My cottage becomes a crowded workshop filled with cloth, half-done garments, and foodstuffs that fill my shelves.



* * *



“IF YOU CAN’T eat it all, there’s plenty who will,” Mercy says when she sees my shelf stuffed with food that will soon spoil. “We’ll take care of it.”

She returns the next day to help me pile baskets into the cart, then climbs into the seat beside Zeke.

“Where shall I sit?” I ask.

“Best you stay at home,” Zeke says carefully. “We take Mr. Remond’s banquet extras all the time—sometimes we call on the poor folk out past the pig yards where things are worst.”

I have never told a soul about the poorhouse that began my journey here, but I have great sympathy for any who might be in need of help and protection.

“I see no reason why I should hide from the trials of poverty.”

“We’re going far,” Mercy says. “Past the old ironworks in Marblehead and the stables in Lynn behind the shoe factories.”

“If you’re going to Lynn, I need to see a cobbler.”

Mercy eyes my waist, where I have left the apron ties loose.

“I’m strong enough, and my boots are in terrible need of repair.”

I lift my foot so she can see the broken sole and she gives a nod. It doesn’t please her, but she squeezes next to Zeke and makes a place for me on the seat.

Seated beside Zeke I think of the day I saw him near the sycamore, the same day Nat taught me to swim. I don’t like to think on that afternoon, for it seems it is the moment everything changed—the seals poked their heads up and I thought of the selkies. I asked Nat about slave ships in Salem and he told me slaves are no worry of his.
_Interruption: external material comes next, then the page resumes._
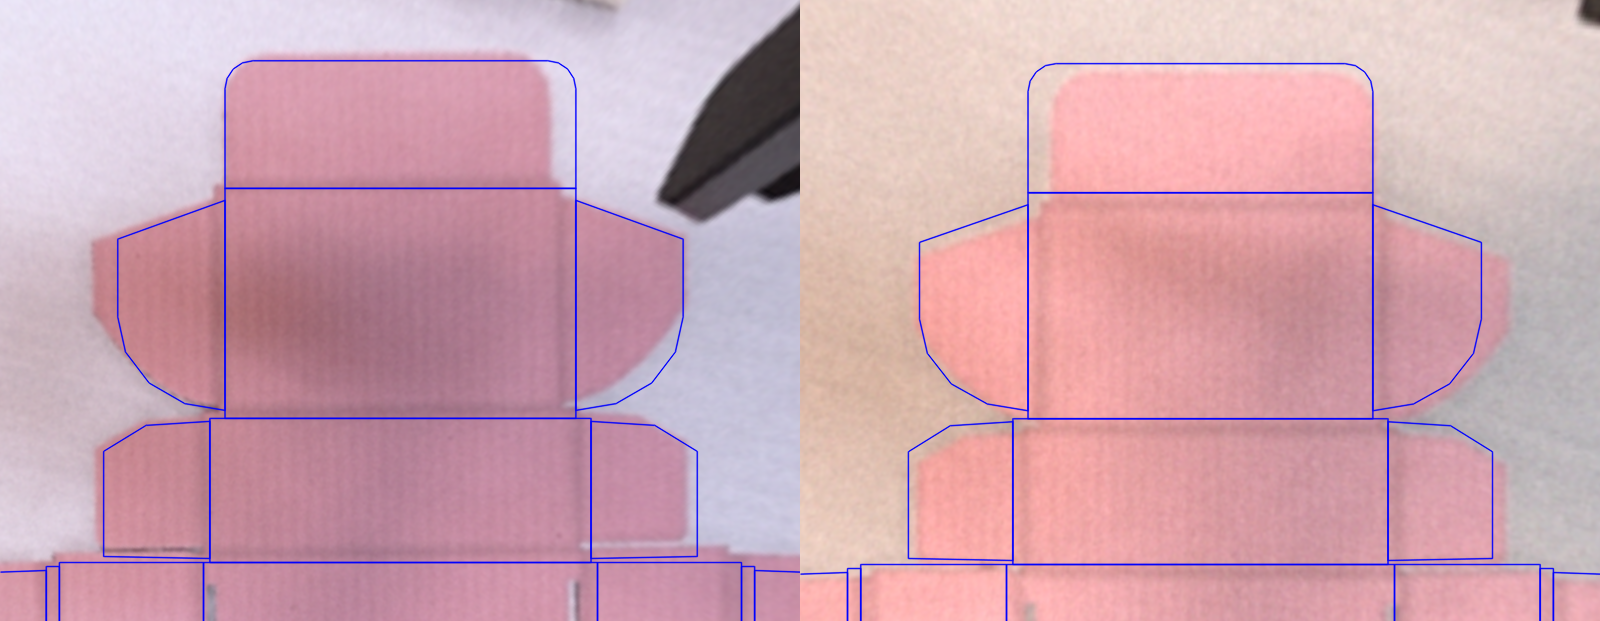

Is Nat a cruel man or is he a weak man?, I wonder for the hundreth time. Perhaps he is both. Without my name I’d be nothing, he said. Perhaps one leads to the other, although I cannot think of what might come first, cowardice or cruelty.



* * *



“SICKNESS IN THERE. Disease, death,” Mercy says when we reach the almshouse. “You can’t go inside.”

“I’m not afraid of those things.”

“You should be, especially in this heat,” she says. “Stay put.”

While I wait in the yard, two children with bare feet and tattered clothes run up the path and stop at the almshouse door. A man with one leg comes next, wearing one shoe and using a crutch that is anchored around his opposite shoulder with a soft leather binding.

My mind goes to young Lily, whose cloak is troubling me. I’m not happy with my work, for it won’t do what the girl so desperately wants, which is to hide how she is different. I am thinking of it when a woman carrying two buckets suspended from a smooth pole yoked across her back trudges up the hill, and an idea comes to me.

In Lynn we travel the twisted lanes behind the stables. Unlike Salem, where even the most crowded streets have a taste of the sea air, Lynn stinks of glue and curing leather mixed with animal and urine, and it overpowers the narrow lanes. Zeke stops the cart in front of a tall wooden building with a five-high row of windows that puts me in mind of Glasgow factories. Girls my age pour out the front and side doors, their hands stained the color of burnt leaves from the leathering. Beyond that, behind the shoe lanes, are small streets lined with shacks where children who seem to have no minders are running about, some crying, some squabbling, one with a terrible cough that makes me turn away. A lone mother, thin and forlorn, stands in a dark doorway holding a babe on her hip. The deeper we go into the squalor and despair, the more worried I become. This might be me, if I am not careful.

We reach a small cluster of brick homes and Zeke stops the cart. Mercy takes a bundle of burlap from beneath her seat and goes to the side door of one of the houses. It seems she’s just climbed the step when the door opens, the package is exchanged, and Mercy is back in the cart.